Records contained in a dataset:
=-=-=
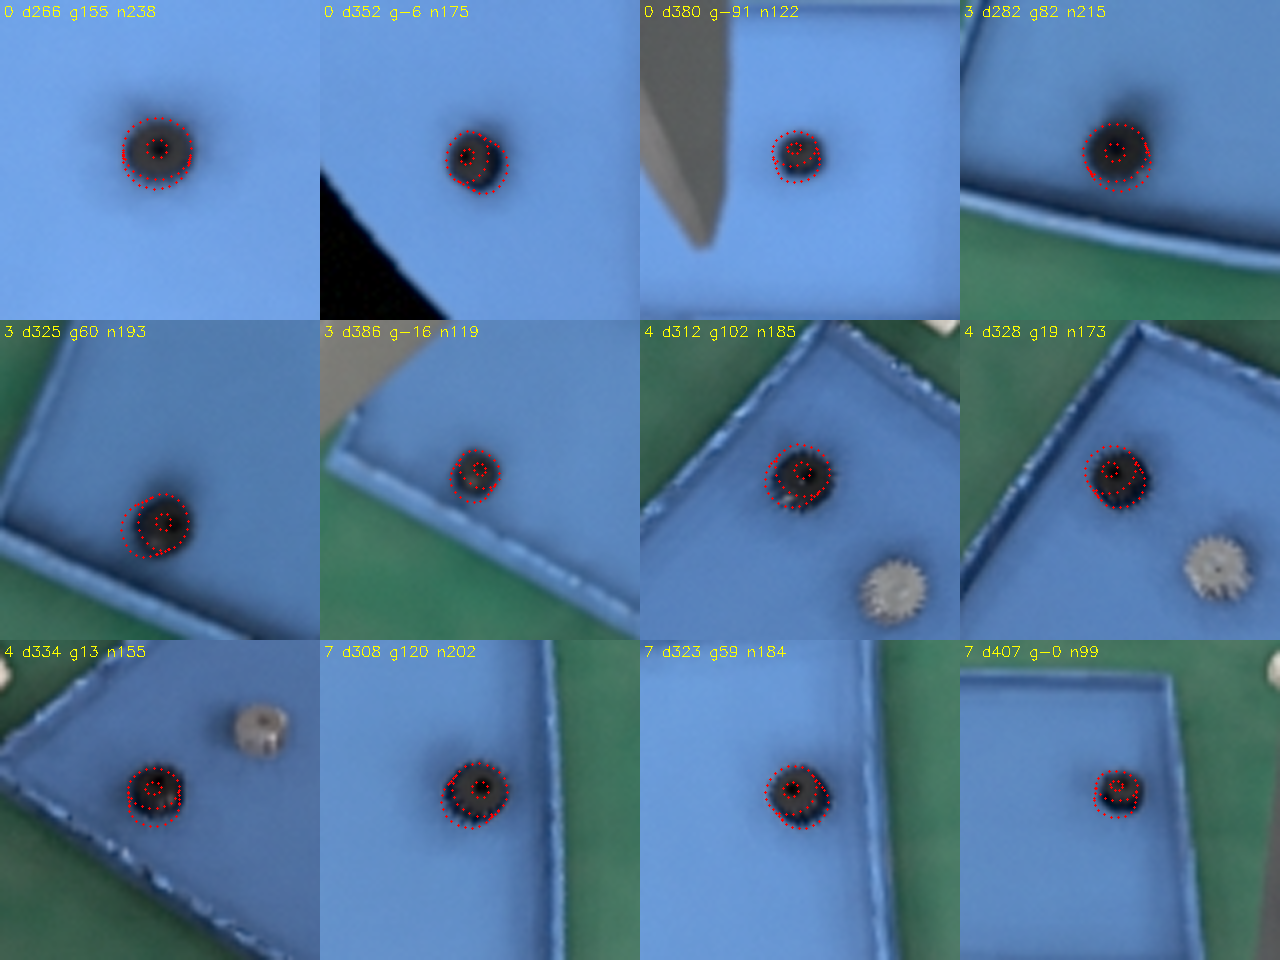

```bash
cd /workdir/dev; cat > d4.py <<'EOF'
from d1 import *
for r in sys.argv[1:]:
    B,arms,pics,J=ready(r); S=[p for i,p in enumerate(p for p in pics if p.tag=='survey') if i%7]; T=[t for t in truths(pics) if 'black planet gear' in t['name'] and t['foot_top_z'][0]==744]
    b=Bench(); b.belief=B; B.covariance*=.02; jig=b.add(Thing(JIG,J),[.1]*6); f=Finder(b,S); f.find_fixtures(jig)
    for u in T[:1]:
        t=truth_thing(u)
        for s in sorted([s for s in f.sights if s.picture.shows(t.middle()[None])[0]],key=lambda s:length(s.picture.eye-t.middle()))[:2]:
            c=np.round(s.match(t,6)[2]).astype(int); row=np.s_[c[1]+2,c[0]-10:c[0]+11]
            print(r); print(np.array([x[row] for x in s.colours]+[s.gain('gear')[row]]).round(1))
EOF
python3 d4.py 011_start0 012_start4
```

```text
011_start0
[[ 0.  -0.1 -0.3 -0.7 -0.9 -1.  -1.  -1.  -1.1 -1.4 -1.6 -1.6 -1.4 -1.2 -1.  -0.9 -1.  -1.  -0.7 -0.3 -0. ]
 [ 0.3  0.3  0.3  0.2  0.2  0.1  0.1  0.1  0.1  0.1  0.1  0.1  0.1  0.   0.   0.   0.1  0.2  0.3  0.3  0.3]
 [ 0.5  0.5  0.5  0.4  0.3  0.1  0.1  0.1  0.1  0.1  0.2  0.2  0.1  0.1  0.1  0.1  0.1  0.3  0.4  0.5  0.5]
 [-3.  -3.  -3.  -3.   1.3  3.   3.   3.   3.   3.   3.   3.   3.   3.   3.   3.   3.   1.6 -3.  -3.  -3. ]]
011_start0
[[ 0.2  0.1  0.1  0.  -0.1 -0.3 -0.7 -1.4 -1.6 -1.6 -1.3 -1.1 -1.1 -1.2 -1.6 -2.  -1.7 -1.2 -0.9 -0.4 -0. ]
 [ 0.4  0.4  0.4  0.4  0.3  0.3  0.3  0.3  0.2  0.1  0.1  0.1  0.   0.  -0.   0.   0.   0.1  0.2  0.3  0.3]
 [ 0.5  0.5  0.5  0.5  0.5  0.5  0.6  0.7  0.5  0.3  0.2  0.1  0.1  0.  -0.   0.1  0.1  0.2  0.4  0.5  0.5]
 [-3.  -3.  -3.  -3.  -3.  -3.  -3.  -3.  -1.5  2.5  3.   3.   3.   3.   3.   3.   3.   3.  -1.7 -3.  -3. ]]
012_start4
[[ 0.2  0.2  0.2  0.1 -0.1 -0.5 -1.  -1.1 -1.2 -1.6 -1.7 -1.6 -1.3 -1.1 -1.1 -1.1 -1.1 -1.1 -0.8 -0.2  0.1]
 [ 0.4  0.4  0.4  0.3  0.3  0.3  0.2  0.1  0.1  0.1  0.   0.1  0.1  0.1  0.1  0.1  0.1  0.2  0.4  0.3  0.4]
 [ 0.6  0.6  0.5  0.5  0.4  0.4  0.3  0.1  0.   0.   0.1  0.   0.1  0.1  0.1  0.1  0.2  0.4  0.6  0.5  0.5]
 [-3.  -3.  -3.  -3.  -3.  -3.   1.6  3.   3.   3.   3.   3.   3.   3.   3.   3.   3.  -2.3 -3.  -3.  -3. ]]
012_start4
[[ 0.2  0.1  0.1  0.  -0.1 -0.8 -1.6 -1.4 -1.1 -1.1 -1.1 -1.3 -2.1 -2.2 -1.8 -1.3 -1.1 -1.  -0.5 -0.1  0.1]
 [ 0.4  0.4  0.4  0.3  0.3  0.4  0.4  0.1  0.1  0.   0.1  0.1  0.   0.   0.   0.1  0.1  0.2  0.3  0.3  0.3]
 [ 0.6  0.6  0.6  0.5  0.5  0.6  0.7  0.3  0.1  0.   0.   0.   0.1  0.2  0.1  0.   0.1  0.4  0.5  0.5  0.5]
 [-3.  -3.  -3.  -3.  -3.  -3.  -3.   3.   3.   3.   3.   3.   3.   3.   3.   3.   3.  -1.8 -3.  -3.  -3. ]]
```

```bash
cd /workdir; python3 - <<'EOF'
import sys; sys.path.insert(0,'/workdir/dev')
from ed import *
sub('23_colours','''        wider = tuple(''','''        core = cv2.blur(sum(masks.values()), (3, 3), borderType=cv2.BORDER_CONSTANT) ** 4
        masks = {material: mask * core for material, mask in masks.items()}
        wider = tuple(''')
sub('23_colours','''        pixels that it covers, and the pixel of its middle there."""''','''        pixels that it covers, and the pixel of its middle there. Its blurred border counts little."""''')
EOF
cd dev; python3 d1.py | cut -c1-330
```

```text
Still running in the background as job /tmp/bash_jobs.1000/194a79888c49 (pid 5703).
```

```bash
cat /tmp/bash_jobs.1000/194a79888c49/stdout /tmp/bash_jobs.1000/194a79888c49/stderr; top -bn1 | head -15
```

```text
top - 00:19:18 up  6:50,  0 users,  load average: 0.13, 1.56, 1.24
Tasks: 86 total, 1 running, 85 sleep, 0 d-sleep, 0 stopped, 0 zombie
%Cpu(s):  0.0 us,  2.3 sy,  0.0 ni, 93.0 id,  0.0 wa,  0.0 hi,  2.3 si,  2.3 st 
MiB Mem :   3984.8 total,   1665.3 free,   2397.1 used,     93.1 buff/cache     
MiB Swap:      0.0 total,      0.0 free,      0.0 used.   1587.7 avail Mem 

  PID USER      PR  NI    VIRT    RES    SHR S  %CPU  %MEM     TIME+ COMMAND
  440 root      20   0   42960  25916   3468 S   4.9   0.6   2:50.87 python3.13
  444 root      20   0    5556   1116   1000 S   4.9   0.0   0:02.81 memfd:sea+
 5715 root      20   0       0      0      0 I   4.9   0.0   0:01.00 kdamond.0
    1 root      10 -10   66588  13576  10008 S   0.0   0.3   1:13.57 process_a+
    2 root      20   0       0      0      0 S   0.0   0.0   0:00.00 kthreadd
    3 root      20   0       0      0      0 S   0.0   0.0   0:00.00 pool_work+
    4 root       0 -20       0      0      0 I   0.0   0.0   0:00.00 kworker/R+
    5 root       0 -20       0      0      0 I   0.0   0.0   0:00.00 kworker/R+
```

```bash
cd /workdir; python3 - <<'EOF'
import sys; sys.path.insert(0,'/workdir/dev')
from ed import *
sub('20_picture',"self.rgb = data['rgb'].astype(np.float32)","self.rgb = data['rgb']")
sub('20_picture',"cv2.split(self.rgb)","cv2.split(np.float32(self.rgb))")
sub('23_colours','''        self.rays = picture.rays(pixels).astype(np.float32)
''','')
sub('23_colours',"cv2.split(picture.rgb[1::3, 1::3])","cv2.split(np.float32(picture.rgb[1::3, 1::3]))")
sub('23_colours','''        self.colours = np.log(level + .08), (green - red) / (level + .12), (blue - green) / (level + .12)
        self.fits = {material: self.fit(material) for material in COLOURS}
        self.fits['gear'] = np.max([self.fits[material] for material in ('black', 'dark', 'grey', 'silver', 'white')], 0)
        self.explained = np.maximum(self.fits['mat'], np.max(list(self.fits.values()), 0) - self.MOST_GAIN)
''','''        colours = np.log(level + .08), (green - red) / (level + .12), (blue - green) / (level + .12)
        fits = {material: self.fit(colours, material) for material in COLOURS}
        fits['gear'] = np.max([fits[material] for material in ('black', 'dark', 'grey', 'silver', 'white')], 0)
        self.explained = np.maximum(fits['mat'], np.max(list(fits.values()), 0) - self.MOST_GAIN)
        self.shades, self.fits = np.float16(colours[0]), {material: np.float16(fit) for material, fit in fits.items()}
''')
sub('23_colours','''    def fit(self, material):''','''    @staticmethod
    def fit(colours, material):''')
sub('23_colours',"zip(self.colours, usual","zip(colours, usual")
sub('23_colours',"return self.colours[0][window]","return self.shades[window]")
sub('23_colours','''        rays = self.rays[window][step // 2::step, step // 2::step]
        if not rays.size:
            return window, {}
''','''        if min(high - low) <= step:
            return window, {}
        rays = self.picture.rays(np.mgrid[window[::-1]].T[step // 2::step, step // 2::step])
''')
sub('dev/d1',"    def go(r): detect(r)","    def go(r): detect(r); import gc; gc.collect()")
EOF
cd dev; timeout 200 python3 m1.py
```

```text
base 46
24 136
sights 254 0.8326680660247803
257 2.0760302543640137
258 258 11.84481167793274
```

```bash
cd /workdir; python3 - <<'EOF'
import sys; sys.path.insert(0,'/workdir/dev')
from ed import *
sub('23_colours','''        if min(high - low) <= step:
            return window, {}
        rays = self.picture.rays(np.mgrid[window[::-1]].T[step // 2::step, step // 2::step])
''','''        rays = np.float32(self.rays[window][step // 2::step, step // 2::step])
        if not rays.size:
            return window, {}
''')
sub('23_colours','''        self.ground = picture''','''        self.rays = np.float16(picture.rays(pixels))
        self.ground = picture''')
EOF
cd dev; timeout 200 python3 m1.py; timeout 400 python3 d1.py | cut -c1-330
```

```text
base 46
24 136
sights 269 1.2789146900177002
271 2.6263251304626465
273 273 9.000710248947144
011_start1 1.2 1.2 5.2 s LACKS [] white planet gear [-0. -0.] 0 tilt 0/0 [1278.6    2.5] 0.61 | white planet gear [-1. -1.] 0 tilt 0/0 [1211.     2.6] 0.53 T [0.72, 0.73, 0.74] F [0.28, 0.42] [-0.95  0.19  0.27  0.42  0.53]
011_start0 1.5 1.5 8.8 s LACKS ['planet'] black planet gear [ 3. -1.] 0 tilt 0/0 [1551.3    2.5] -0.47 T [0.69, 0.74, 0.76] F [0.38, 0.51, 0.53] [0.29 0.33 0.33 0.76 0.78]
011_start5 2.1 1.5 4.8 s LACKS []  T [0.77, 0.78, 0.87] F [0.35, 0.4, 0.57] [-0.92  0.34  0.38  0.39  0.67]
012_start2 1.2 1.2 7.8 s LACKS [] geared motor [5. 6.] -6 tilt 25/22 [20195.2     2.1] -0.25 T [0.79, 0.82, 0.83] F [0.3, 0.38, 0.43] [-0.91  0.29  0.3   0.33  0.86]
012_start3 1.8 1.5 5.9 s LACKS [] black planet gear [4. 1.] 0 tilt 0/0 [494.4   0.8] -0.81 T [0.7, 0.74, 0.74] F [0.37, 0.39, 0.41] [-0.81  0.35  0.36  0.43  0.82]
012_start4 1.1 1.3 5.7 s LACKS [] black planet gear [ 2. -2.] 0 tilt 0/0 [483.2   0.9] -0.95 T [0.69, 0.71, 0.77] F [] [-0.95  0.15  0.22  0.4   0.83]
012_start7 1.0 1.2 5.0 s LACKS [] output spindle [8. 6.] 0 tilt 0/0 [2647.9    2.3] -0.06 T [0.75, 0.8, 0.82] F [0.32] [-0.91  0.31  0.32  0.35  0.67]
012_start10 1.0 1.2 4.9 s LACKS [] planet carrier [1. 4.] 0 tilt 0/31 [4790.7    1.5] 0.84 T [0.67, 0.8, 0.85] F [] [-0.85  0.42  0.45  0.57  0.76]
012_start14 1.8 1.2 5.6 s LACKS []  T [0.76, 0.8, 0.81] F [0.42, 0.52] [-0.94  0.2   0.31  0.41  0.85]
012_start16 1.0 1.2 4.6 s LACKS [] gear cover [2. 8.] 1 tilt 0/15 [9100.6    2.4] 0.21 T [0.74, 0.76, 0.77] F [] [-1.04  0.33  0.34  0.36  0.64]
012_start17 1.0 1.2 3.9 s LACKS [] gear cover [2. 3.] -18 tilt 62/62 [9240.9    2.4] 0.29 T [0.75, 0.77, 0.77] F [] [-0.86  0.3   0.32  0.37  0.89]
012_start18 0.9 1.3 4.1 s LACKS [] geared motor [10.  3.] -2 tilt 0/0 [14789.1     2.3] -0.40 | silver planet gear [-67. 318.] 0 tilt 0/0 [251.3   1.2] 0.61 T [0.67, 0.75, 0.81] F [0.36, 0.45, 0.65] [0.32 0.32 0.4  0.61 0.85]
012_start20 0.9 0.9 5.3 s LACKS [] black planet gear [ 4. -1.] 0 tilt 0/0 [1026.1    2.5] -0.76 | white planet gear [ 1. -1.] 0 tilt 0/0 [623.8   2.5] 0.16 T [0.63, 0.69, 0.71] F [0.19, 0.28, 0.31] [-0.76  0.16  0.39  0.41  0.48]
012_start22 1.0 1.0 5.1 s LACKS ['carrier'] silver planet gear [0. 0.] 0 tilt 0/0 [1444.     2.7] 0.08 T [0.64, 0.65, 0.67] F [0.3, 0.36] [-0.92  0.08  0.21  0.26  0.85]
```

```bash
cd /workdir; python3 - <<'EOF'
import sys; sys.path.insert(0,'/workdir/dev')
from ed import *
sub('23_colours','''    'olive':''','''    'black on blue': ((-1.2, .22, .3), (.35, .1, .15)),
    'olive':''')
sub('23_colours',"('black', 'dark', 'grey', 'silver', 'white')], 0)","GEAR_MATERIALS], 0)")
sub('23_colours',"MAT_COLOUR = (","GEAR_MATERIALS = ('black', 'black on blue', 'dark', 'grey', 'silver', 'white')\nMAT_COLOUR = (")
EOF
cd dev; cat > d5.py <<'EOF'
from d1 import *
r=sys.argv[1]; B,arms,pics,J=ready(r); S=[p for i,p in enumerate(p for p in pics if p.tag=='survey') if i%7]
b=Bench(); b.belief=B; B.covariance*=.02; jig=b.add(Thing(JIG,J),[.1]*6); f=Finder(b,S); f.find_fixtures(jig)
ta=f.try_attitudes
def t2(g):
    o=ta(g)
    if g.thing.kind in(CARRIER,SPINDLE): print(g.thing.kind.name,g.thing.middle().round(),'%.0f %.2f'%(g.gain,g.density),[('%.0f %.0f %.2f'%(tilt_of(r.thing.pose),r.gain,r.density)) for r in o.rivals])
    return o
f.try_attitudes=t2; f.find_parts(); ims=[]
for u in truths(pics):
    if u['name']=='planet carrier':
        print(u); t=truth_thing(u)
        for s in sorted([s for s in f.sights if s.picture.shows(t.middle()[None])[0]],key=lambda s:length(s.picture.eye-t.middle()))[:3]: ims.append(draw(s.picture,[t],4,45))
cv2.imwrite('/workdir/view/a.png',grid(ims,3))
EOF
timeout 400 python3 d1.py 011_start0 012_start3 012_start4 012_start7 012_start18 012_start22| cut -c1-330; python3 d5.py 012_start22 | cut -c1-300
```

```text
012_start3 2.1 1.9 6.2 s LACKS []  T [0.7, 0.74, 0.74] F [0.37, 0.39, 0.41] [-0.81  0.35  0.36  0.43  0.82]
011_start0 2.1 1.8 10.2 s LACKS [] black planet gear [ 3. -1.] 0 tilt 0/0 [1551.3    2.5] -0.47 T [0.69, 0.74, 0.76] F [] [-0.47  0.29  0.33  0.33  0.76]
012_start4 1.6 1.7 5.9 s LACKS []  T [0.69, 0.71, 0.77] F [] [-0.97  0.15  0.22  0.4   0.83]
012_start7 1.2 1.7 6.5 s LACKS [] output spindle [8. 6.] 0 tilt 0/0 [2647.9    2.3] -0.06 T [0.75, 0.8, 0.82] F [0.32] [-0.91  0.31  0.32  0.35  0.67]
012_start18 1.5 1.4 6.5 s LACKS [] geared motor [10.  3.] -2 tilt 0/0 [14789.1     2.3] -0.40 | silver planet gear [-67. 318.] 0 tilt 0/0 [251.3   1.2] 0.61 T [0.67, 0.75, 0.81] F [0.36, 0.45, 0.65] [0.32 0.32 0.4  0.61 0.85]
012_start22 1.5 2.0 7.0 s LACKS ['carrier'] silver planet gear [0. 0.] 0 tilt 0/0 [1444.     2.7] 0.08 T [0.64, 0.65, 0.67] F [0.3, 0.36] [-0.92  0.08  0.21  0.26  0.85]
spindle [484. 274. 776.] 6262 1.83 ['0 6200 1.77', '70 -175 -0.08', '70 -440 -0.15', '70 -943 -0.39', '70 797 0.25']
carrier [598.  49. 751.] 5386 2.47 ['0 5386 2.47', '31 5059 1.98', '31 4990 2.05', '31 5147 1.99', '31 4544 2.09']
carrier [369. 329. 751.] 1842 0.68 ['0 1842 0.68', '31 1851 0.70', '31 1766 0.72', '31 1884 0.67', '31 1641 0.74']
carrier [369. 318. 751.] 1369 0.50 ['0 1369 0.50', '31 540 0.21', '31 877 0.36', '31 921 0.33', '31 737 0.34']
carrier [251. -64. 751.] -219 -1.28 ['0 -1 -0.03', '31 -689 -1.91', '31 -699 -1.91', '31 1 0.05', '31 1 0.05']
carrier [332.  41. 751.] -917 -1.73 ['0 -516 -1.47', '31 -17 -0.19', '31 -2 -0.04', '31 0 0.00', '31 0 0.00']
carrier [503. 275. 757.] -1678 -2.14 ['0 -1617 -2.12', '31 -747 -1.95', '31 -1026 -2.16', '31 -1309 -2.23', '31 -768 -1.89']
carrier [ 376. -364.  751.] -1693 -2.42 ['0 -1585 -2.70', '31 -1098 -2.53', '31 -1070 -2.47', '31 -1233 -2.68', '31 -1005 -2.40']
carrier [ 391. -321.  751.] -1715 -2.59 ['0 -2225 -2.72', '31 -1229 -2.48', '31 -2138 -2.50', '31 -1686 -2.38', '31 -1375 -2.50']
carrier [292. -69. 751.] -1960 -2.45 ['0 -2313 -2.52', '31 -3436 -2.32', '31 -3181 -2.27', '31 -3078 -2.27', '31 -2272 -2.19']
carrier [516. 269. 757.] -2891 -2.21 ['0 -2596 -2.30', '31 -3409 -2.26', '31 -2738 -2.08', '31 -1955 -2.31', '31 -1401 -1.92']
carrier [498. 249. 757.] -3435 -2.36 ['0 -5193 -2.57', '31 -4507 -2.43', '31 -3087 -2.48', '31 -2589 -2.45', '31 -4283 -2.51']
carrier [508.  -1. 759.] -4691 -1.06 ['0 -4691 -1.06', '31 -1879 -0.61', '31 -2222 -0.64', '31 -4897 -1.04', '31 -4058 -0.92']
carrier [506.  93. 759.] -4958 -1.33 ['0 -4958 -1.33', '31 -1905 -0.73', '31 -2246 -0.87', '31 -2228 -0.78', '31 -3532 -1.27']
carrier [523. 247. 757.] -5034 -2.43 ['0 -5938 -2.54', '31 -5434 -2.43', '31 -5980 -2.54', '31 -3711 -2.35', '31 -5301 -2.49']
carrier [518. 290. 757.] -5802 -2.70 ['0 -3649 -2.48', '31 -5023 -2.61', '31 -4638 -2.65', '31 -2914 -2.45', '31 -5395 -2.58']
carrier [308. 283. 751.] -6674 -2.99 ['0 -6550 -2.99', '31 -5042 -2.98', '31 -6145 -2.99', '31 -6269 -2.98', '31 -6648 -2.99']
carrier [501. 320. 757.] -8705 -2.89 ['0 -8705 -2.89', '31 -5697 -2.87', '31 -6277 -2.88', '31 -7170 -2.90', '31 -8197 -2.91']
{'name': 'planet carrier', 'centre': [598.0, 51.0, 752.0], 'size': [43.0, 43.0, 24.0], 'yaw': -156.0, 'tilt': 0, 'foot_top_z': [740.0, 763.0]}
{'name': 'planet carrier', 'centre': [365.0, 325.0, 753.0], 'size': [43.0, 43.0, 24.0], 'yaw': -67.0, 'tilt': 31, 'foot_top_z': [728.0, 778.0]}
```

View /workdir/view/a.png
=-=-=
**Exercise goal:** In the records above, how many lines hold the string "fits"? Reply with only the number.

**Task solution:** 7